While most of us can’t devote our time and energy to getting a soccer player’s physique, their training regimens do provide a workout model that can be beneficial to all of us. Their training focuses on both cardiovascular workouts and strength training, a mix that promotes physical balance in all bodies.

What’s even better, you can get started on soccer player fitness while you watch this year’s World Cup matches! Check out this soccer-inspired workout, specifically designed to fit into your World Cup viewing experience.

Pregame: Warm Up

Before any workout, it’s important to get the blood flowing and joints loosened up. Do this while the players take the field, the national anthems are sung, and the coin is flipped for kickoff. Soccer players choose warmup activities that get their hip, ankle, and knee joints loosened up, like a high knee march, pelvic bridges, and a light jog focusing on bringing your heels to touch your backside. For your upper body, torso twists and arm circles are good choices to get you loosened up. 

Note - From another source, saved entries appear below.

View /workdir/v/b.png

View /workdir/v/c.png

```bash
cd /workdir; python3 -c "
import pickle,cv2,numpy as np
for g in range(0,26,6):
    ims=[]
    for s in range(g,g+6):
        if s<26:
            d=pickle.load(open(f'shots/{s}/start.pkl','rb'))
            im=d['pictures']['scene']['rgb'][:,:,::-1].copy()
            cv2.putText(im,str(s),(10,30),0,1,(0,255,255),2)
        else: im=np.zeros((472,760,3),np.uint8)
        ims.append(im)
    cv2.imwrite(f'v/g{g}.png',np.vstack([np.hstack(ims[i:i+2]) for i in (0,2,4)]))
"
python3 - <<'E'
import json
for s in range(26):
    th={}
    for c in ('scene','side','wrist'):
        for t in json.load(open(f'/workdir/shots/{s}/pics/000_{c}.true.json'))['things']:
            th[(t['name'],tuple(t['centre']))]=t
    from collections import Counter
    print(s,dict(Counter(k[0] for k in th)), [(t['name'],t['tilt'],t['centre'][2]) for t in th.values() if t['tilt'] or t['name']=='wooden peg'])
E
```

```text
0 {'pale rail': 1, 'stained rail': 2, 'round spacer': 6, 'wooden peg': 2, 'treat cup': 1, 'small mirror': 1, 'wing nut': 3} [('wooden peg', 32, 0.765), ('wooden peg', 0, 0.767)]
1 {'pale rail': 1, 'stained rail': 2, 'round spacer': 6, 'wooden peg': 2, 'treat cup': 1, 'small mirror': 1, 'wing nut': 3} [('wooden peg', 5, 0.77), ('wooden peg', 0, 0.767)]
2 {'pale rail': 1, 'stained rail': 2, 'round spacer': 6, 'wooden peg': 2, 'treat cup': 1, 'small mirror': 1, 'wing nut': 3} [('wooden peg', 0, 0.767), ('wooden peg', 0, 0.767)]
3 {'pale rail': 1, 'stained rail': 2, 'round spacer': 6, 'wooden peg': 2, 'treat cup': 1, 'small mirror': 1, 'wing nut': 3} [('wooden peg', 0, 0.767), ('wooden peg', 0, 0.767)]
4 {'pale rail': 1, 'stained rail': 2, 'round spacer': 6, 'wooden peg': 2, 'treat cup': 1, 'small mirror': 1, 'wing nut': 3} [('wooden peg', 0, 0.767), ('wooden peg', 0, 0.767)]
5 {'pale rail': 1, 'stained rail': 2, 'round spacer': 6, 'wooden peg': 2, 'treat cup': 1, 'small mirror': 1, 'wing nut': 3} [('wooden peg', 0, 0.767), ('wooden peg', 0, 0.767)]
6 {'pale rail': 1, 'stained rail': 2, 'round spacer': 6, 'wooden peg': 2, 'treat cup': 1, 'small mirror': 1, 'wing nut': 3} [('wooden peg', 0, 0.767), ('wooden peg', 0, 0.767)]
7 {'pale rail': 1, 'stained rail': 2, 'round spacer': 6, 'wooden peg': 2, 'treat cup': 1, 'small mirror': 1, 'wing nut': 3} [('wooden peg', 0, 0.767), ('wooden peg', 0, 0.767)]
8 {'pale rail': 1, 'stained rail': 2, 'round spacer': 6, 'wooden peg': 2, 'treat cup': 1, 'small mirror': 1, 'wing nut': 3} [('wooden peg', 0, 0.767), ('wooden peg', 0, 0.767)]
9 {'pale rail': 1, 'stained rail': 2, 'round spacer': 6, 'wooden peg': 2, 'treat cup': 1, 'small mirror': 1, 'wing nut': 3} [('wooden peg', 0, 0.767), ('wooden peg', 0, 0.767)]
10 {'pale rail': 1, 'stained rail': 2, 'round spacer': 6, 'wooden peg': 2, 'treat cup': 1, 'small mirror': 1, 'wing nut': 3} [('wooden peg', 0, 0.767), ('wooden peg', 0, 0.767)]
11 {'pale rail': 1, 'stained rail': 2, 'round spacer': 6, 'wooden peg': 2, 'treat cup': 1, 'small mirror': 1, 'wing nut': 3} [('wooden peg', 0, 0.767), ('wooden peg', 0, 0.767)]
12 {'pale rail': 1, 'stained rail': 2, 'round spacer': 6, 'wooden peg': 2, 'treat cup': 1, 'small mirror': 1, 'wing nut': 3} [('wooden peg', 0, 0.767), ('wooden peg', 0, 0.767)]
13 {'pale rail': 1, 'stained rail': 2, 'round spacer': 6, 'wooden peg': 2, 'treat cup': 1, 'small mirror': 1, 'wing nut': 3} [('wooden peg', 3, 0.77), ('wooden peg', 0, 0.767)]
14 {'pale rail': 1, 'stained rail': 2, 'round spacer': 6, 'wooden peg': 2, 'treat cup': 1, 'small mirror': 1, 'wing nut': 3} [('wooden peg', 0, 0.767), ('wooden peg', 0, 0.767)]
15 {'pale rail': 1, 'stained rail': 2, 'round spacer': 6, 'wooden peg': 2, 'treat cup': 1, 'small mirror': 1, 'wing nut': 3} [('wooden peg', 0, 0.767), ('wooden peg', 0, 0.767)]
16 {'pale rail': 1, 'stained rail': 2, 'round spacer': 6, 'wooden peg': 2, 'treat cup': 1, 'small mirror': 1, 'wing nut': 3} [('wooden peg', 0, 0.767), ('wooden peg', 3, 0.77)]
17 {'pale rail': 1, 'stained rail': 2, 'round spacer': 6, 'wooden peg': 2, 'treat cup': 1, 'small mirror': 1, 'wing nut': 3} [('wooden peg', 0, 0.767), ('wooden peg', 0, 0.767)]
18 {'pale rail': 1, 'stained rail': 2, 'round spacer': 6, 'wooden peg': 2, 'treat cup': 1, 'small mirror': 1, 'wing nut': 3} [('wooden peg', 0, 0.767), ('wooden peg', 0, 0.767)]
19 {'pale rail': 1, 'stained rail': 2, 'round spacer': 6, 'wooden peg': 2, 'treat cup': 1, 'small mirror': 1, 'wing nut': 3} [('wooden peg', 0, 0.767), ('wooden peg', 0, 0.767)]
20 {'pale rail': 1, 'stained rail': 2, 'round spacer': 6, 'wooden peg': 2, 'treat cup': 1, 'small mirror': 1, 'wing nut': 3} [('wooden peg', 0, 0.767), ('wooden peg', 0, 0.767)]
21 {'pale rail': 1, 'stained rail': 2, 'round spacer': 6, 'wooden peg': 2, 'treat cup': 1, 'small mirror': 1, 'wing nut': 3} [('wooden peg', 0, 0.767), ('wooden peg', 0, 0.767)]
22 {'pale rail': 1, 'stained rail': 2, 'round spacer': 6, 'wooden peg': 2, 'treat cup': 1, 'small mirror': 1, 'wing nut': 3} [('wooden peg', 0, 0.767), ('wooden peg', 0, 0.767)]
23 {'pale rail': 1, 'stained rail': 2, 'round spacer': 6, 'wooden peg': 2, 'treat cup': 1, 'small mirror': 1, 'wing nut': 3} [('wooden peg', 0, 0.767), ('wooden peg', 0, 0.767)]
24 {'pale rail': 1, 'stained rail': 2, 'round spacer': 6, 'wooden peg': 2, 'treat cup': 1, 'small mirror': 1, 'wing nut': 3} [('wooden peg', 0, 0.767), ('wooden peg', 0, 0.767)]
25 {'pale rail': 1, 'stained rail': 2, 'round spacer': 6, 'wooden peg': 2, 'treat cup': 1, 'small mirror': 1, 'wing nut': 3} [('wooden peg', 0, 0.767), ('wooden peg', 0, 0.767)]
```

First Half: Strength Training

Strength training helps soccer players make those powerful kicks, and also reduces risk of a season-threatening injury. For the rest of us, strength training helps strengthen bones and reduce your risk of osteoporosis, as well as increase muscle-to-fat ratio, which boosts metabolism. Perform this sequence of exercises straight through, take a 5-minute rest while walking in place, then repeat. You should be able to complete this sequence three to four times in the first 45-minute half.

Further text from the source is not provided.